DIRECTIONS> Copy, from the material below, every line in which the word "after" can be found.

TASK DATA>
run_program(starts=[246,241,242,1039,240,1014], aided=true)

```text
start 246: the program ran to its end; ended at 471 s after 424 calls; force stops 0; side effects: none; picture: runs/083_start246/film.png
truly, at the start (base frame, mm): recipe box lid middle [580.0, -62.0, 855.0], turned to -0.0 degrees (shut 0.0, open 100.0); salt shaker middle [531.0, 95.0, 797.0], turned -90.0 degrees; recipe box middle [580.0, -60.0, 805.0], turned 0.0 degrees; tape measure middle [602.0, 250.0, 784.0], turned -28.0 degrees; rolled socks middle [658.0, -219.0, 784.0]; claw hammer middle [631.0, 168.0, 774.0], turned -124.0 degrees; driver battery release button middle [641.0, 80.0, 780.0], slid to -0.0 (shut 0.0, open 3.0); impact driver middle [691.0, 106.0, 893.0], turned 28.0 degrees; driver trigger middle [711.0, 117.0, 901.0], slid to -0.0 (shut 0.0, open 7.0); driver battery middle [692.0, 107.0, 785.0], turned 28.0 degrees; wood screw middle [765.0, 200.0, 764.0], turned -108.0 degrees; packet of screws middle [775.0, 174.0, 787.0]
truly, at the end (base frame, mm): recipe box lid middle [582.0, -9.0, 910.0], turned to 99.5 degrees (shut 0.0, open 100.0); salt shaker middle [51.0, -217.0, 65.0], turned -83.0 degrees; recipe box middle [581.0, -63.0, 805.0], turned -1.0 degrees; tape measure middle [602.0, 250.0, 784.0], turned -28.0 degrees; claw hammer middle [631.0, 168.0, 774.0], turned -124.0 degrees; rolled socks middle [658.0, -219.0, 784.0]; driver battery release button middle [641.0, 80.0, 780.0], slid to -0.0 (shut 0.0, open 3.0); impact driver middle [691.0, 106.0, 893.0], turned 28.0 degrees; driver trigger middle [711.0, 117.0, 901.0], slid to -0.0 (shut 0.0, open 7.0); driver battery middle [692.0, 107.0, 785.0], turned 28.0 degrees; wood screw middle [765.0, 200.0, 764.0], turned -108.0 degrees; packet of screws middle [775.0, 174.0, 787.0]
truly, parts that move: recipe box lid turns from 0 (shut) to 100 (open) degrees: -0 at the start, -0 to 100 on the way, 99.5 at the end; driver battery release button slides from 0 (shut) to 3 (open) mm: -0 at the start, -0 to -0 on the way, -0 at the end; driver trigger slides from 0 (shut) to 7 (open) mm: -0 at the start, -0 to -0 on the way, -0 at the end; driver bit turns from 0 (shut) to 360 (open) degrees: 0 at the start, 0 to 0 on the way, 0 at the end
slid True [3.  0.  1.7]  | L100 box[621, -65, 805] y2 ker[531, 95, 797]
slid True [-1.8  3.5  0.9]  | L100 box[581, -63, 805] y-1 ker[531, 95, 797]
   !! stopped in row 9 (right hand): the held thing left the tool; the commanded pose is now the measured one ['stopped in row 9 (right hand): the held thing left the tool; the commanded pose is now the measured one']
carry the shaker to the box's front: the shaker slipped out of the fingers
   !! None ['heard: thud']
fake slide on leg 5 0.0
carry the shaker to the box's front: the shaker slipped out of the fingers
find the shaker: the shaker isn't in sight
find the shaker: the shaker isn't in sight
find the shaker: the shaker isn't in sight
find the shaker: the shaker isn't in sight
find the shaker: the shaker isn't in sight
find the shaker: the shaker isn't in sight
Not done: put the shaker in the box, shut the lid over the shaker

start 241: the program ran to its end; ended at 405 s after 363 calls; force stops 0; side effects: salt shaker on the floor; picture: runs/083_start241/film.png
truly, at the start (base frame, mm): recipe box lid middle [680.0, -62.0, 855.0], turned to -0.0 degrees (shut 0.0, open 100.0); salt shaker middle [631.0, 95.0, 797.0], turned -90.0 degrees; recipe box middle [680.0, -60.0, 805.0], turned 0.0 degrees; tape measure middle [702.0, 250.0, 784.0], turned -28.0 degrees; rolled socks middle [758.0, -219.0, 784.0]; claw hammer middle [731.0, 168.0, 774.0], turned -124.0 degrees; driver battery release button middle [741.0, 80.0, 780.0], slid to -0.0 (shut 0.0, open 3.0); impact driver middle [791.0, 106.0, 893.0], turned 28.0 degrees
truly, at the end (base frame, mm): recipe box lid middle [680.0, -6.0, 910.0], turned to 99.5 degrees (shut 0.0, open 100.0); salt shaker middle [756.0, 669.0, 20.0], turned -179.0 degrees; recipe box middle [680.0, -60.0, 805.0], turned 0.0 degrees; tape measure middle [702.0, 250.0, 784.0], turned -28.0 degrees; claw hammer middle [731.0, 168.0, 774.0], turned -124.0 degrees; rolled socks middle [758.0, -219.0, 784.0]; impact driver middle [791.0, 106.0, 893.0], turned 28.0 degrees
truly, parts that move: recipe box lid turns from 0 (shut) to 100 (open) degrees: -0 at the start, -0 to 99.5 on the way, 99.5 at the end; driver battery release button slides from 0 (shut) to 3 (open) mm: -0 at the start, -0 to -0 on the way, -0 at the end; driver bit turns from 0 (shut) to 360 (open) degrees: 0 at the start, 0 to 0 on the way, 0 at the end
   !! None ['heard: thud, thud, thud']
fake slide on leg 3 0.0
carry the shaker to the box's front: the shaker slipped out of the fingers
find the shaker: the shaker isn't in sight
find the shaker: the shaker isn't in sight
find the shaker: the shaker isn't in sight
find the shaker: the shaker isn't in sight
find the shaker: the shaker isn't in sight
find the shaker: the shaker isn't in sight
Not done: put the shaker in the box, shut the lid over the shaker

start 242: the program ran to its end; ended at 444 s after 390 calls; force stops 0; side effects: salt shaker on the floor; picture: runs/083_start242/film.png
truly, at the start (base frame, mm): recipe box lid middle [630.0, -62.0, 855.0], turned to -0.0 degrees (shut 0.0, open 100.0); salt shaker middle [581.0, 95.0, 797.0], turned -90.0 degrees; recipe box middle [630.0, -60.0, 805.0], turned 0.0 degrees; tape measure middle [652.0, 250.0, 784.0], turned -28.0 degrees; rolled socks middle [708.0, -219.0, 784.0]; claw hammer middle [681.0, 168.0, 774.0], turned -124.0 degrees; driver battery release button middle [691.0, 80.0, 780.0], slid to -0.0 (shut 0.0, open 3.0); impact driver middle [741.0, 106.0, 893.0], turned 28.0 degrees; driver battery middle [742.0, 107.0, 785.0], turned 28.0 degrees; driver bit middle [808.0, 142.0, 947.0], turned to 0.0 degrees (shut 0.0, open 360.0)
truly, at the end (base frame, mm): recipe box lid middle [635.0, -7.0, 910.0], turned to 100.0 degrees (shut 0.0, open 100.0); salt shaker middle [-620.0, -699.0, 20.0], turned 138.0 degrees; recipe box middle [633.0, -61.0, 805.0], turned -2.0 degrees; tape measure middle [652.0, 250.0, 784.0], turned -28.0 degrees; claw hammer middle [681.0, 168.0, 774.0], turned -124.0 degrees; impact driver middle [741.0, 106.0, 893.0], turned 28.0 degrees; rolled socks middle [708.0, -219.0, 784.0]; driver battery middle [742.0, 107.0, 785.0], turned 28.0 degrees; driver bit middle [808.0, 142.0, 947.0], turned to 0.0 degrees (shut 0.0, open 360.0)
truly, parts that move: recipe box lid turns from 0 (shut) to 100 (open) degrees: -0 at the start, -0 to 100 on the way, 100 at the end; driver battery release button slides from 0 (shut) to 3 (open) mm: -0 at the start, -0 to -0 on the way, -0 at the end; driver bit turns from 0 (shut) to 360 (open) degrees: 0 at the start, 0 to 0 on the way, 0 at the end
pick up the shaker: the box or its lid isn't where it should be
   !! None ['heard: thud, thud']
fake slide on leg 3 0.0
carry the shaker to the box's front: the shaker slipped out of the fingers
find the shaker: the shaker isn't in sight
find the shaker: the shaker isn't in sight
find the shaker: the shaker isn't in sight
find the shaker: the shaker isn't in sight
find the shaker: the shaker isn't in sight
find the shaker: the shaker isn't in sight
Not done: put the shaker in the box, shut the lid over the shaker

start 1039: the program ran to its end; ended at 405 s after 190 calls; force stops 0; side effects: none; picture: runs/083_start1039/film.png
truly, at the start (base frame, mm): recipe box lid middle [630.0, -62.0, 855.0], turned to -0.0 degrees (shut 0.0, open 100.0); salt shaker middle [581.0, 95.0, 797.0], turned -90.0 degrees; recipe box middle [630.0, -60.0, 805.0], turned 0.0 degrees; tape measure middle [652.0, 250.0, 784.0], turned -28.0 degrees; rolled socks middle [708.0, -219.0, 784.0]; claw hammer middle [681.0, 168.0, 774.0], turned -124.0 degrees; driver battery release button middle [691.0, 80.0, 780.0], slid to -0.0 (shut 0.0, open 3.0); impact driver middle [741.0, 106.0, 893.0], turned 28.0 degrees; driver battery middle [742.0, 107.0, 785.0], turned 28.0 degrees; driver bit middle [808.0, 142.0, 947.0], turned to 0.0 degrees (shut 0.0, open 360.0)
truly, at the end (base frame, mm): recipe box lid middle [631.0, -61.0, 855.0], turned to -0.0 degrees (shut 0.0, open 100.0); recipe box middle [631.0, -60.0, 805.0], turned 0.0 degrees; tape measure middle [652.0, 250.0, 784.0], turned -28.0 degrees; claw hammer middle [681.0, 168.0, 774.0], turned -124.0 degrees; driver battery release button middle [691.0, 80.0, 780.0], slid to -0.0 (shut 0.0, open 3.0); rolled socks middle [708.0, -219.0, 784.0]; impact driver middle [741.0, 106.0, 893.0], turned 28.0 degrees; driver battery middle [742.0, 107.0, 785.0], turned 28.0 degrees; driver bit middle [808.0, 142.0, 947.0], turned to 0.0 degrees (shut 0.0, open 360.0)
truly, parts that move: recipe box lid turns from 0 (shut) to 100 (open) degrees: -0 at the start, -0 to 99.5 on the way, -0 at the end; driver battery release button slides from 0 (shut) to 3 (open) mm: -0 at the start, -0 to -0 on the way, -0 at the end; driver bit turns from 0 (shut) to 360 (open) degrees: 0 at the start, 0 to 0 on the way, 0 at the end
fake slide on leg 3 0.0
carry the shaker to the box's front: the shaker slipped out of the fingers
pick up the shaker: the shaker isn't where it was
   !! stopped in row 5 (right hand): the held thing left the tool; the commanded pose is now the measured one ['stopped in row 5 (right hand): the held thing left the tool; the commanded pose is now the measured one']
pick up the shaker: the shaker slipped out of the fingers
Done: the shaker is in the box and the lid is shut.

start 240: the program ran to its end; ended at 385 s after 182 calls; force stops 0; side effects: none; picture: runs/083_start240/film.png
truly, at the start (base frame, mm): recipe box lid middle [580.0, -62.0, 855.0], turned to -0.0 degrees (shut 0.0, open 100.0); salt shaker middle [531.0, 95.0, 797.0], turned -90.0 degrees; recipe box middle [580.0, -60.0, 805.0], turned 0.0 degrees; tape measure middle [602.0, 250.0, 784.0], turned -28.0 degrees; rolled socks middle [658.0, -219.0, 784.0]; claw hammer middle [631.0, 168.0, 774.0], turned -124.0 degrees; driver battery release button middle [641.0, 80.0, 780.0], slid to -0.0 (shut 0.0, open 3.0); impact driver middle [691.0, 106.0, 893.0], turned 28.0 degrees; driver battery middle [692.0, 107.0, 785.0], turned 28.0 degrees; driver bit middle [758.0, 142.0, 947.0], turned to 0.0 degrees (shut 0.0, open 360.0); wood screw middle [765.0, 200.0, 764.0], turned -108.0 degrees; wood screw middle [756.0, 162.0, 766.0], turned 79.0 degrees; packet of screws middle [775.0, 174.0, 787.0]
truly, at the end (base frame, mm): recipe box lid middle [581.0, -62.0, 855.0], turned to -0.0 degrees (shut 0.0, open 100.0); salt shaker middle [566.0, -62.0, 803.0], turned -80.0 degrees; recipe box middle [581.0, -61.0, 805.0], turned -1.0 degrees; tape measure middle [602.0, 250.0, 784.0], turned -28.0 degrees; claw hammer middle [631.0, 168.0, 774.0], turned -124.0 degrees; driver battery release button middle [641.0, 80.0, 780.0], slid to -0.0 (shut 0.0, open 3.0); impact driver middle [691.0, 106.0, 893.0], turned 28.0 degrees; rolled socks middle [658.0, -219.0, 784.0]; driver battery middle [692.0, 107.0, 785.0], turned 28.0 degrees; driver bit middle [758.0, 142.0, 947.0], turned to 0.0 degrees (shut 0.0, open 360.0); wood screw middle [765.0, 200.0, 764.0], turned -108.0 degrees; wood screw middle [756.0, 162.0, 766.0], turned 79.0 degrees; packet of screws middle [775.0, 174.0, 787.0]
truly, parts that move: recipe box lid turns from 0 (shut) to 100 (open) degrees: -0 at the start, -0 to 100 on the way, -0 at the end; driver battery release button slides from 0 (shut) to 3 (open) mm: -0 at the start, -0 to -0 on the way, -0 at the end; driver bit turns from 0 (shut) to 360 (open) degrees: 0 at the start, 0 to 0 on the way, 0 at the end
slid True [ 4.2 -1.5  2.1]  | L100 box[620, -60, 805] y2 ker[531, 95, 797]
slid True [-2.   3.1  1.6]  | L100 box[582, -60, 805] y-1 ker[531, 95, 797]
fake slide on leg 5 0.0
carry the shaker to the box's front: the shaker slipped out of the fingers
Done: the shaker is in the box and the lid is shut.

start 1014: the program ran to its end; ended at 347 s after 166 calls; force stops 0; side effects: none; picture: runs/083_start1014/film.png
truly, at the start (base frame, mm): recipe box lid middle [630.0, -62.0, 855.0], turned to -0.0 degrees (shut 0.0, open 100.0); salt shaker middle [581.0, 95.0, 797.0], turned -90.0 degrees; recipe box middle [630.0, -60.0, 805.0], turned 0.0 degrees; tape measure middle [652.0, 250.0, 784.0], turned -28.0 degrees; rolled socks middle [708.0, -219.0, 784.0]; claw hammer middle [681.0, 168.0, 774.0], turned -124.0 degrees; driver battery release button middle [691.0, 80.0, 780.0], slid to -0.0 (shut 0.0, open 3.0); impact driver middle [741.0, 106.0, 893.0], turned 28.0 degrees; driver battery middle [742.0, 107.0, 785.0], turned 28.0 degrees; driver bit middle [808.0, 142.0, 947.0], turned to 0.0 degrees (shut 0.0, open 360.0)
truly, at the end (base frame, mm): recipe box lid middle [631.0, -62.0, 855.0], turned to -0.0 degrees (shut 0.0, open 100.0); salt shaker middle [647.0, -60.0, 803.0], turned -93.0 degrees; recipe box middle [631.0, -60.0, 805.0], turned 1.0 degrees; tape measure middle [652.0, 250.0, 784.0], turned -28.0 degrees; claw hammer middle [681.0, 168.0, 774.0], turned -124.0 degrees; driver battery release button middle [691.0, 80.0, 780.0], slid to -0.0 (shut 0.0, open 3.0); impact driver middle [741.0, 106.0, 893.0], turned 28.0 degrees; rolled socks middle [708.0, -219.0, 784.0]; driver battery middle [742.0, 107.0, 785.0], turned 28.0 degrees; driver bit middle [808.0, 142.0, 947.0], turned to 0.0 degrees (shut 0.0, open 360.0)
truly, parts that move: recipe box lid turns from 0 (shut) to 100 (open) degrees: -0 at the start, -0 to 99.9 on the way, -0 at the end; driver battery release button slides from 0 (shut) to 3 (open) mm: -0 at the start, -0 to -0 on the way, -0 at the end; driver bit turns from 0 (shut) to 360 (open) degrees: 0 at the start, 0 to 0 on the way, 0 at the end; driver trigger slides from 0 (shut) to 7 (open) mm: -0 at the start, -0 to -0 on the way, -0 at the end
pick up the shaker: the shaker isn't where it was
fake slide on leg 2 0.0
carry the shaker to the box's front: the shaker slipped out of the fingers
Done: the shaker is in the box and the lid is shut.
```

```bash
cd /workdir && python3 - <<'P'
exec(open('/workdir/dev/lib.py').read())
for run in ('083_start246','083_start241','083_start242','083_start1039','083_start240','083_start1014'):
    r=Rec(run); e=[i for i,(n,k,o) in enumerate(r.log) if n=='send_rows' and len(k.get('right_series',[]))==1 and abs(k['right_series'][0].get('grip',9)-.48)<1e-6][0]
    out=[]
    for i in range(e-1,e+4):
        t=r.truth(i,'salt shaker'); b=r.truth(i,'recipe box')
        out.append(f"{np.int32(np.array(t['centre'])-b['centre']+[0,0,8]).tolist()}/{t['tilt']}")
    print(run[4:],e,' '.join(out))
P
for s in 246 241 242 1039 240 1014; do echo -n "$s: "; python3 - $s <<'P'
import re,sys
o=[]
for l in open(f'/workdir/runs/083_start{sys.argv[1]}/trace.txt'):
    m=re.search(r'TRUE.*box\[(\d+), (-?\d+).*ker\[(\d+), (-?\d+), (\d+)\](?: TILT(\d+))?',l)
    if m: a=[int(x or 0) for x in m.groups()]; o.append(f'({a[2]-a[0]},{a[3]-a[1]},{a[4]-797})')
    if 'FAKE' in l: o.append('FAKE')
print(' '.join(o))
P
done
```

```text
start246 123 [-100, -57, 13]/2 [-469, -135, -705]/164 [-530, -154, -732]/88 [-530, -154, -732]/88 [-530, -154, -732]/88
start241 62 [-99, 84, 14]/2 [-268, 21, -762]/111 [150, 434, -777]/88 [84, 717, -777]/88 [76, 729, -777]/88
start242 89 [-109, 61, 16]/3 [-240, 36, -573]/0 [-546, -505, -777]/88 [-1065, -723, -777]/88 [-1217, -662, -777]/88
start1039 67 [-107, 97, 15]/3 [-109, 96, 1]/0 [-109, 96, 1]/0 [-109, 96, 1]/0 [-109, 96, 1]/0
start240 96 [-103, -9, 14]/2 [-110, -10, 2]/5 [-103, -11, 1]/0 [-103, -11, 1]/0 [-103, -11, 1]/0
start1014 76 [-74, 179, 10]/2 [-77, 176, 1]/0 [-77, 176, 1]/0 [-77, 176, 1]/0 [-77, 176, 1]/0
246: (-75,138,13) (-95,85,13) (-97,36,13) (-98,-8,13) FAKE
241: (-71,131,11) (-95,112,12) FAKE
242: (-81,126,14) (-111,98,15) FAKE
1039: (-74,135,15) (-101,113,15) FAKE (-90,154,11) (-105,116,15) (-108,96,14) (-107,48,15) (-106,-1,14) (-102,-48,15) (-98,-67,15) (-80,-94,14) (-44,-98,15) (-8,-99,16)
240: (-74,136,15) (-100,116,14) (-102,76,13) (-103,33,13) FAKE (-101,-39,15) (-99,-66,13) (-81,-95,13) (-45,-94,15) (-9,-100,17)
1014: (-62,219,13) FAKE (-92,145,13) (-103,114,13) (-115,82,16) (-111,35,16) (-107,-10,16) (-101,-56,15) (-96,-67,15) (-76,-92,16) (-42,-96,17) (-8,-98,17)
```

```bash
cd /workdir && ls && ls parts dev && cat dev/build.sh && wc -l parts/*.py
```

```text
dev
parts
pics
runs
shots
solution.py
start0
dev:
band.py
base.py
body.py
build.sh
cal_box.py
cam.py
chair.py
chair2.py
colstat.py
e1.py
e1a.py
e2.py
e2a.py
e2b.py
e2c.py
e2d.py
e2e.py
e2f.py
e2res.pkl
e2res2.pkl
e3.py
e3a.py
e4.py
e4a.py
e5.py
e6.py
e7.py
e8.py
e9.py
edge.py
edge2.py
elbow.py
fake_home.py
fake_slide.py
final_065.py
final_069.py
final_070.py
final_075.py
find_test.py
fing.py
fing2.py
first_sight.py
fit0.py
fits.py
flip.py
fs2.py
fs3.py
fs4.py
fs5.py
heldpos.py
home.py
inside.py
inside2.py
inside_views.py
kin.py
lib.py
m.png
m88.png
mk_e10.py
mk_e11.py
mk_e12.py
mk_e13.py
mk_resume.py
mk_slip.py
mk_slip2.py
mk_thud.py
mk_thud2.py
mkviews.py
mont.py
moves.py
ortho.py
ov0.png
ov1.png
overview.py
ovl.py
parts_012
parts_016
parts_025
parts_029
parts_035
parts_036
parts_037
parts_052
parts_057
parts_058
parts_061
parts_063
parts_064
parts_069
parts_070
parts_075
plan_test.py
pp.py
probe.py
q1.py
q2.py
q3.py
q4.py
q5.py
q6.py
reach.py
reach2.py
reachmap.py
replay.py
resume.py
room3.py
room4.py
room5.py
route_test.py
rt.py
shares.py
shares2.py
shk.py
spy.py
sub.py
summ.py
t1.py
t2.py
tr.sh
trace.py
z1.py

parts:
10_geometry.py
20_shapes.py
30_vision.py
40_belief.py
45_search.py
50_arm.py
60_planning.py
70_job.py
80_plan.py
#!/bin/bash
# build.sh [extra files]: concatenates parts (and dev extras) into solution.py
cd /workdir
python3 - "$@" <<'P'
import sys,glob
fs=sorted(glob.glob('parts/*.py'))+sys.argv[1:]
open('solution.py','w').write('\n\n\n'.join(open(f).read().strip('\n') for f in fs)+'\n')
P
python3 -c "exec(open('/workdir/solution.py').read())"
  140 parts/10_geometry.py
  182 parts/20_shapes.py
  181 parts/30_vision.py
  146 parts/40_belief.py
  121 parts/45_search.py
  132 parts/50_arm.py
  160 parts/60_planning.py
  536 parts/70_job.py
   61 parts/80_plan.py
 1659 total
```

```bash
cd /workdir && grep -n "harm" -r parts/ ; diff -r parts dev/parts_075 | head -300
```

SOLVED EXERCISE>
start 246: the program ran to its end; ended at 471 s after 424 calls; force stops 0; side effects: none; picture: runs/083_start246/film.png
start 241: the program ran to its end; ended at 405 s after 363 calls; force stops 0; side effects: salt shaker on the floor; picture: runs/083_start241/film.png
start 242: the program ran to its end; ended at 444 s after 390 calls; force stops 0; side effects: salt shaker on the floor; picture: runs/083_start242/film.png
start 1039: the program ran to its end; ended at 405 s after 190 calls; force stops 0; side effects: none; picture: runs/083_start1039/film.png
start 240: the program ran to its end; ended at 385 s after 182 calls; force stops 0; side effects: none; picture: runs/083_start240/film.png
start 1014: the program ran to its end; ended at 347 s after 166 calls; force stops 0; side effects: none; picture: runs/083_start1014/film.png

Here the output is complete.